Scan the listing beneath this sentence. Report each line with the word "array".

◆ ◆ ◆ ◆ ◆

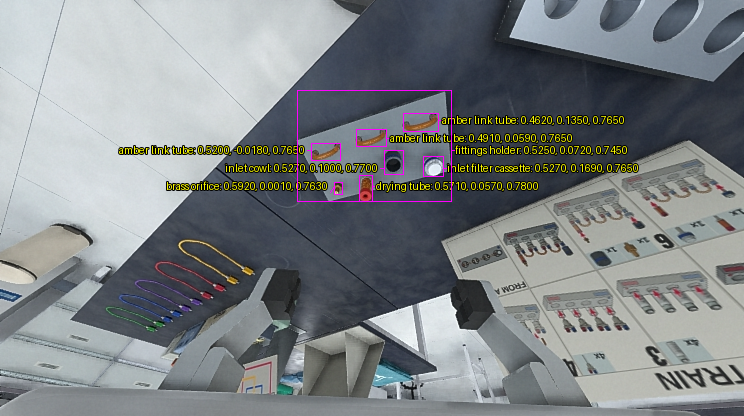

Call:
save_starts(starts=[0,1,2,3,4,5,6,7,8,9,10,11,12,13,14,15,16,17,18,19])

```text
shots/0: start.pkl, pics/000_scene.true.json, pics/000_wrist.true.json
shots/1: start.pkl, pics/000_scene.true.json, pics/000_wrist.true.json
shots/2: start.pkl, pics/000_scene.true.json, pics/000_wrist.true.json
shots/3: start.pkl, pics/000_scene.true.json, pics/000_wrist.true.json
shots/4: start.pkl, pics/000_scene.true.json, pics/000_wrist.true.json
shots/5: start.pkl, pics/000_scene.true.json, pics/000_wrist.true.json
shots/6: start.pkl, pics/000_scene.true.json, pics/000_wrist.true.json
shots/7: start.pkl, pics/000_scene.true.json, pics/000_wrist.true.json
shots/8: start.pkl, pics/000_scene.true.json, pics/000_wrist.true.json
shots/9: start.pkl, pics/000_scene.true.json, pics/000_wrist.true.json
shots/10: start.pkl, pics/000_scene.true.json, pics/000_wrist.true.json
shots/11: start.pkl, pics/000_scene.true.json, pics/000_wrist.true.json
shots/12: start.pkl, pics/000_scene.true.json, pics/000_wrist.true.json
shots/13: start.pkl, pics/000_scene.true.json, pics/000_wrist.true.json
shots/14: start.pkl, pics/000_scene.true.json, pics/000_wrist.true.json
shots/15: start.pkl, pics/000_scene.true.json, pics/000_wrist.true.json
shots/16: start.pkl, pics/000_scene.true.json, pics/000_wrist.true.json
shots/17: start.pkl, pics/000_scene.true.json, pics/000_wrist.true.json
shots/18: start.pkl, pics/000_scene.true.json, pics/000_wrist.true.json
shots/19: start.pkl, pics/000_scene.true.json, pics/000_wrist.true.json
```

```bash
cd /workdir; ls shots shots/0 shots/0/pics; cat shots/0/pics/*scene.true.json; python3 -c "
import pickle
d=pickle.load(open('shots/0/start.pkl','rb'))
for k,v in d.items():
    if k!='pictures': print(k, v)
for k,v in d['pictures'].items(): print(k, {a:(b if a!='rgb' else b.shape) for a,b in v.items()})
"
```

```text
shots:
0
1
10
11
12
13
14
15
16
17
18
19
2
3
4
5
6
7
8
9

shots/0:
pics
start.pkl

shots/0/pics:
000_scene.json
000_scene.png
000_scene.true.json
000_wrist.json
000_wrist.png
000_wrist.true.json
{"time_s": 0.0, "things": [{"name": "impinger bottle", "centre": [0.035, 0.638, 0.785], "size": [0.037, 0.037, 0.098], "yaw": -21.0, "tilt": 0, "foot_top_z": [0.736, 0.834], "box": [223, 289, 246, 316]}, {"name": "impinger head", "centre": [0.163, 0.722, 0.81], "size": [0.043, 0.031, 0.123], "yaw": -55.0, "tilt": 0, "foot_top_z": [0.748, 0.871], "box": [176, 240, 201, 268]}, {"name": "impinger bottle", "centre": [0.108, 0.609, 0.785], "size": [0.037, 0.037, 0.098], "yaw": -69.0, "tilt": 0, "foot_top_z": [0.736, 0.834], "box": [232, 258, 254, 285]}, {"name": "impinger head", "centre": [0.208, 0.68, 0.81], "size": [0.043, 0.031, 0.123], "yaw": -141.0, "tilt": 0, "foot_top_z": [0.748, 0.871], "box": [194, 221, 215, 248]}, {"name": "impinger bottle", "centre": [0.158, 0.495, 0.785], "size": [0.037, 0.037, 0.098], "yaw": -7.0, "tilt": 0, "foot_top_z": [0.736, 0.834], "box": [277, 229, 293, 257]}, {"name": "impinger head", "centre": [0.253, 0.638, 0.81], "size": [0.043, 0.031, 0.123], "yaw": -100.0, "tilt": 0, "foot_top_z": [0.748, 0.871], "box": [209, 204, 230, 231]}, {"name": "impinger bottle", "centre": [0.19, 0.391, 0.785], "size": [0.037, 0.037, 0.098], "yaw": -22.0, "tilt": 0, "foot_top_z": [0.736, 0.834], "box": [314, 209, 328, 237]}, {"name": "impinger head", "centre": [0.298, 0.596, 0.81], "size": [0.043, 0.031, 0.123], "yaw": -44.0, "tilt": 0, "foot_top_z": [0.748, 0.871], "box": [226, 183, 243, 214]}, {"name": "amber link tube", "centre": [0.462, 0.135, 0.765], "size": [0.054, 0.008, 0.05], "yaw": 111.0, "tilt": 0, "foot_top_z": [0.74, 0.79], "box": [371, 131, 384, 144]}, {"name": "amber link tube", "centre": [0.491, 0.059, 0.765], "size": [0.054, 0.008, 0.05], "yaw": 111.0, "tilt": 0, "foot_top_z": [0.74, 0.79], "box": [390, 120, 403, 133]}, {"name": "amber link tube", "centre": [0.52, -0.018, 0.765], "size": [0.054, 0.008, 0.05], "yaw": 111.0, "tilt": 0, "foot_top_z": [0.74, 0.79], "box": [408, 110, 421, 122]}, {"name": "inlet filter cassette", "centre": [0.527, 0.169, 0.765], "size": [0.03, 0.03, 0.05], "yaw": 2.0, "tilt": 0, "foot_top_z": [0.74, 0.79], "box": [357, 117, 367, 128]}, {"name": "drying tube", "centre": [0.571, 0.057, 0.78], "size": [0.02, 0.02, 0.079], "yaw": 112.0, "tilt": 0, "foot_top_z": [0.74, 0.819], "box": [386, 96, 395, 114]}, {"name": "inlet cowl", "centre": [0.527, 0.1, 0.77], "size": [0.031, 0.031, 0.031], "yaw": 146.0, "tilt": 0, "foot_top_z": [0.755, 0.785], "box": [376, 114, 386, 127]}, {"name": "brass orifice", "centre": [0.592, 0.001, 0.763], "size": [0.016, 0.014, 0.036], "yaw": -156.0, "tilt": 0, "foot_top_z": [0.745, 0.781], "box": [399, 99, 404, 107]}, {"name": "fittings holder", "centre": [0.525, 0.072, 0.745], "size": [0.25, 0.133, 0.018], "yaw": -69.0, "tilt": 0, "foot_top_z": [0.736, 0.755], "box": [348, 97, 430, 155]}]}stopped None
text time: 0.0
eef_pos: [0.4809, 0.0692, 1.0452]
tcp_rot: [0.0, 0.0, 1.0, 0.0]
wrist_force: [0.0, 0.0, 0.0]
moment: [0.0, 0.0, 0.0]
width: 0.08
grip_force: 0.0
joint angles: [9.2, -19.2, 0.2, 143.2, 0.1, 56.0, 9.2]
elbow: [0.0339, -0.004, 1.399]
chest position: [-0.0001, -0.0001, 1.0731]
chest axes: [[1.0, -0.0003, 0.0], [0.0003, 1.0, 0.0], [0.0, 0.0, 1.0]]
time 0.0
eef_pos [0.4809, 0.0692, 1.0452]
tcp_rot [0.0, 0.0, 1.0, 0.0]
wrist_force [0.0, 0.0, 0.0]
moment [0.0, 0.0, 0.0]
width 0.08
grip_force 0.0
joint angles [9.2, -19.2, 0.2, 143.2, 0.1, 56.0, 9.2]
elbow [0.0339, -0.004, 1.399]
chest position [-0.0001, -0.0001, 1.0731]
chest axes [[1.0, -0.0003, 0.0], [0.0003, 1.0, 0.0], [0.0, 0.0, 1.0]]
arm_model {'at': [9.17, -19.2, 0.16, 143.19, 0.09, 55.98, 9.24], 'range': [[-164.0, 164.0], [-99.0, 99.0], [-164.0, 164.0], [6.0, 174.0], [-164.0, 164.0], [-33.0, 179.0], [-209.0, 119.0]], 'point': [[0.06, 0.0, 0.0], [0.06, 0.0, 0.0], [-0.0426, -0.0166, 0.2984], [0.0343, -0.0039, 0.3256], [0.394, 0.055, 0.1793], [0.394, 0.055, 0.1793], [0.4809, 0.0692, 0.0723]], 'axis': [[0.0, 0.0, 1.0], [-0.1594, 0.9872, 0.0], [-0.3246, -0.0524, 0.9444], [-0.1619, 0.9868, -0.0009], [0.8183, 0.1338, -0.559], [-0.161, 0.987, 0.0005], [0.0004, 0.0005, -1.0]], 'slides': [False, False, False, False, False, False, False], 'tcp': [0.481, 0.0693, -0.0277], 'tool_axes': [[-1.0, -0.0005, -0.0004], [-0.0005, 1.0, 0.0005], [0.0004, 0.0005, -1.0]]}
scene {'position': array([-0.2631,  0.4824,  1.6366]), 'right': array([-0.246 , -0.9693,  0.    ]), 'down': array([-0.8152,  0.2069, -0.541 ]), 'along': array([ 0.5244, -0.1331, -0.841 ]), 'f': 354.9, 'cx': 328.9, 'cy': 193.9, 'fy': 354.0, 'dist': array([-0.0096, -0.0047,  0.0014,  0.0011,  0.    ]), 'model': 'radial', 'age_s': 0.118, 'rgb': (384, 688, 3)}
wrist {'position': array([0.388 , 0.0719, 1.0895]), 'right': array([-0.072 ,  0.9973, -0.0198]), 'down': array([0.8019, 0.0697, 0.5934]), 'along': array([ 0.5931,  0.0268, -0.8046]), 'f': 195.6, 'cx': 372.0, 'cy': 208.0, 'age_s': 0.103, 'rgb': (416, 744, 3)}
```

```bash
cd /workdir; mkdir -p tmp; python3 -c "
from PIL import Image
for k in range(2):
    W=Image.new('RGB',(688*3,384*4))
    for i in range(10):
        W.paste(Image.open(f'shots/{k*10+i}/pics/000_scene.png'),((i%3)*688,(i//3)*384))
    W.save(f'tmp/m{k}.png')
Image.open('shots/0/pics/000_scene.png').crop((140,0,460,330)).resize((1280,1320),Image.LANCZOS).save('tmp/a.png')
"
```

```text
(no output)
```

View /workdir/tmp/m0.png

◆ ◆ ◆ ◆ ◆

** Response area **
scene {'position': array([-0.2631,  0.4824,  1.6366]), 'right': array([-0.246 , -0.9693,  0.    ]), 'down': array([-0.8152,  0.2069, -0.541 ]), 'along': array([ 0.5244, -0.1331, -0.841 ]), 'f': 354.9, 'cx': 328.9, 'cy': 193.9, 'fy': 354.0, 'dist': array([-0.0096, -0.0047,  0.0014,  0.0011,  0.    ]), 'model': 'radial', 'age_s': 0.118, 'rgb': (384, 688, 3)}
wrist {'position': array([0.388 , 0.0719, 1.0895]), 'right': array([-0.072 ,  0.9973, -0.0198]), 'down': array([0.8019, 0.0697, 0.5934]), 'along': array([ 0.5931,  0.0268, -0.8046]), 'f': 195.6, 'cx': 372.0, 'cy': 208.0, 'age_s': 0.103, 'rgb': (416, 744, 3)}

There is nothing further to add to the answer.